Tra gli scritti di Altomonte rivestono un certo interesse anche alcune introduzioni ai libri di Benvenuto Cellini, (sui due trattati intorno all'oreficeria ed alle sue principali arti e sull'arte della scrittura), a Senza Bussola di Guido Nobile (1979)  e a Inverno in palude di Raul M. De Angelis (1984).

La sua breve ma intensa vita si concluse, in una clinica romana, nella notte tra il 31 dicembre 1986 e il 1° gennaio 1987 e le sue spoglie furono subito trasferite a Palmi.

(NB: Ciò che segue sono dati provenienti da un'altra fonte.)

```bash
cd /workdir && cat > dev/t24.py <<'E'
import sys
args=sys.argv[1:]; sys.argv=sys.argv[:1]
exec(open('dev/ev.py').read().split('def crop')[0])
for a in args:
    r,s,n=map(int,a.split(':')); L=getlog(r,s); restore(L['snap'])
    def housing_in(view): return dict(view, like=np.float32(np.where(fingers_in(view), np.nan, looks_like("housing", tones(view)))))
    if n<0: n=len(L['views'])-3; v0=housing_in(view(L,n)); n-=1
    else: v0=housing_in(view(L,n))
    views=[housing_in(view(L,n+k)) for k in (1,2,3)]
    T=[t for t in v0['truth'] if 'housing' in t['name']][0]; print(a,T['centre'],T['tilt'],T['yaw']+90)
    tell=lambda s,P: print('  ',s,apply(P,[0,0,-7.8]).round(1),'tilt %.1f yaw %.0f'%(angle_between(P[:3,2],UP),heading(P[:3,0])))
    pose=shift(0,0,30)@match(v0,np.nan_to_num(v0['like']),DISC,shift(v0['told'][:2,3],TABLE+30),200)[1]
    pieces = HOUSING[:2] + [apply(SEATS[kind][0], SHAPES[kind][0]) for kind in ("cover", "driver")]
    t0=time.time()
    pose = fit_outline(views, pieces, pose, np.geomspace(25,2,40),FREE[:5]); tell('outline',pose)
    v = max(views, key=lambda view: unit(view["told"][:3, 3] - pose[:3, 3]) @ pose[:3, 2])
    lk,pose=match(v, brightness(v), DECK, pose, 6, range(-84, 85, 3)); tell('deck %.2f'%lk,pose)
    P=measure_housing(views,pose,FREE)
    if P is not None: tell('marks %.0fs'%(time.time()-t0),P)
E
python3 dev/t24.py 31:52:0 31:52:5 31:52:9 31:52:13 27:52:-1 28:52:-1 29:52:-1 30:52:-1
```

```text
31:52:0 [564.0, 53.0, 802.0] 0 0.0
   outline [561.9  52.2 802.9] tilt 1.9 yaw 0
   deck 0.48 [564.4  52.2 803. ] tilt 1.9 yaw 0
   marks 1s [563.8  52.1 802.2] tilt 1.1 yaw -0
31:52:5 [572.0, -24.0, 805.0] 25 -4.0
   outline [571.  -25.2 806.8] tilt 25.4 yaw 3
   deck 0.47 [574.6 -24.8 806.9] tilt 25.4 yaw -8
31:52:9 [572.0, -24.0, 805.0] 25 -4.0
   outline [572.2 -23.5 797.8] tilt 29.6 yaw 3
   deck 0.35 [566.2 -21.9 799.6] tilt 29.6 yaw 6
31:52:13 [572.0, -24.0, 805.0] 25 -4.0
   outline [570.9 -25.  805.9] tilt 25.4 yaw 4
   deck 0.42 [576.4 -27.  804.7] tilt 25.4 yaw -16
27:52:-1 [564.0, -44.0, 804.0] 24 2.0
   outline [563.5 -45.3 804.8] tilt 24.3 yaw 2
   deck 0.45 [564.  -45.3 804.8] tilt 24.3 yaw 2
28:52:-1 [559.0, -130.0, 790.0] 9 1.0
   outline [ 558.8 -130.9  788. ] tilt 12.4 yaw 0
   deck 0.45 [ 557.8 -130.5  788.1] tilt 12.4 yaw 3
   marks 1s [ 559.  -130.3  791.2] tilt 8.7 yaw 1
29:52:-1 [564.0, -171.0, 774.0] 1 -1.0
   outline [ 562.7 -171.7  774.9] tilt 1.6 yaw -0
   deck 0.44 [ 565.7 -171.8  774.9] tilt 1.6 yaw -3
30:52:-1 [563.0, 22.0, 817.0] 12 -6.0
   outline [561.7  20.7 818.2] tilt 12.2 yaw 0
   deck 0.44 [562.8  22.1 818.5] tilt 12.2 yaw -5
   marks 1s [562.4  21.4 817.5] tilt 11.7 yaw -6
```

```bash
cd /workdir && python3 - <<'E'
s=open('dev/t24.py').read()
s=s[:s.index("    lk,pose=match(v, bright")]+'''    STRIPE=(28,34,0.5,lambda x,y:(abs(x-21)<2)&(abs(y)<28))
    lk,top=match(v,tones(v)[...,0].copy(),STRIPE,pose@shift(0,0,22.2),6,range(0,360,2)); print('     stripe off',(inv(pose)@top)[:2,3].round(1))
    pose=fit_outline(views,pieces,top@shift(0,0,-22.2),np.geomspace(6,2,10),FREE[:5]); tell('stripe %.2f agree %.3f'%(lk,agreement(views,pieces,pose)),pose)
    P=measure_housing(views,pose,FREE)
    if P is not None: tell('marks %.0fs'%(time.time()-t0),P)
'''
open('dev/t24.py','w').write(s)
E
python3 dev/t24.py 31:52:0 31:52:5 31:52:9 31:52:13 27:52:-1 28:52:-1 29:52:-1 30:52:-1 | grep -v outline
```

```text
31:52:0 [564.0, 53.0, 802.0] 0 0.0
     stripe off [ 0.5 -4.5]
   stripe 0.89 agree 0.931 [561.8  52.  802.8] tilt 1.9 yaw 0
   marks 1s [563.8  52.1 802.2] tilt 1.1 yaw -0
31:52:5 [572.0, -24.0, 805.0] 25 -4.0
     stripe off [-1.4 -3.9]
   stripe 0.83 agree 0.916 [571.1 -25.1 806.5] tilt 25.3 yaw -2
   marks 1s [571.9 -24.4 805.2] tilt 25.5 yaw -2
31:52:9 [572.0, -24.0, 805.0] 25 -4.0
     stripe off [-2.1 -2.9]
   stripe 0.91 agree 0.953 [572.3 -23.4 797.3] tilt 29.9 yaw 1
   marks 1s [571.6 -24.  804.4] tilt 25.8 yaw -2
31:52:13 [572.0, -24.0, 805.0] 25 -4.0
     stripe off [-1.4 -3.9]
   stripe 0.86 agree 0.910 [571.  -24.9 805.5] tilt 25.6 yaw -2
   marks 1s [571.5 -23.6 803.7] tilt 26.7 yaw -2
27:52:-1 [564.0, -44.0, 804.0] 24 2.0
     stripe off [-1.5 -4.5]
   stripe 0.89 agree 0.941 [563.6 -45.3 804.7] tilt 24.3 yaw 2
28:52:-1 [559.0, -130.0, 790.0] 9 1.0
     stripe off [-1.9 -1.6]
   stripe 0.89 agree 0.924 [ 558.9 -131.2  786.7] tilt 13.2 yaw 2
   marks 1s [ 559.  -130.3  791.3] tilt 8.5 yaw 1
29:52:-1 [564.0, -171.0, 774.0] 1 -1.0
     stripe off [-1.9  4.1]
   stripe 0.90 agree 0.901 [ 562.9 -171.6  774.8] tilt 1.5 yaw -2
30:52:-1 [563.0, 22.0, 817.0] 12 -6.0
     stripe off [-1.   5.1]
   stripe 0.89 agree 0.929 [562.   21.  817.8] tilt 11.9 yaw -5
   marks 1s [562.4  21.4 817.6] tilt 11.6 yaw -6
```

La sua ultima opera I cari tiranni, terminata in clinica proprio poco prima di morire, fu pubblicata qualche mese dopo la sua morte. In questo suo ultimo lavoro Nino Altomonte continua, in un certo senso, i temi già trattati: l’uomo contemporaneo ha perduto la sua identità e, come se vivesse sperduto nei suoi stessi pensieri ed incapace di ritrovare la via, si rifugia nella monotonia della quotidianità: il protagonista, Hitler, si ritrova, nella quotidianità, a portare a passeggio il suo cane … ma è il cane che cammina davanti a lui, costringendolo a corrergli dietro, tanto che «è difficile dire chi sia dei due a condurre il gioco». Pare quasi che Altomonte avesse in mente La carriola,  la famosa novella di Pirandello in cui un principe del foro, dimentico dei titoli altisonanti incisi sulla sua porta, si chiude nel suo studio e, senza essere visto, gioca con la sua cagnetta. Anche in cari Tiranni l’uomo appare vittima di ciò che sembra essere il suo potere.

Nel 1993 la città di Reggio Calabria gli conferì, alla memoria, "Il Bergamotto d'oro" e Carlo Bo non esitò ad affermare che «certe sue inchieste sono rimaste famose e non potranno essere trascurate neppure in avvenire».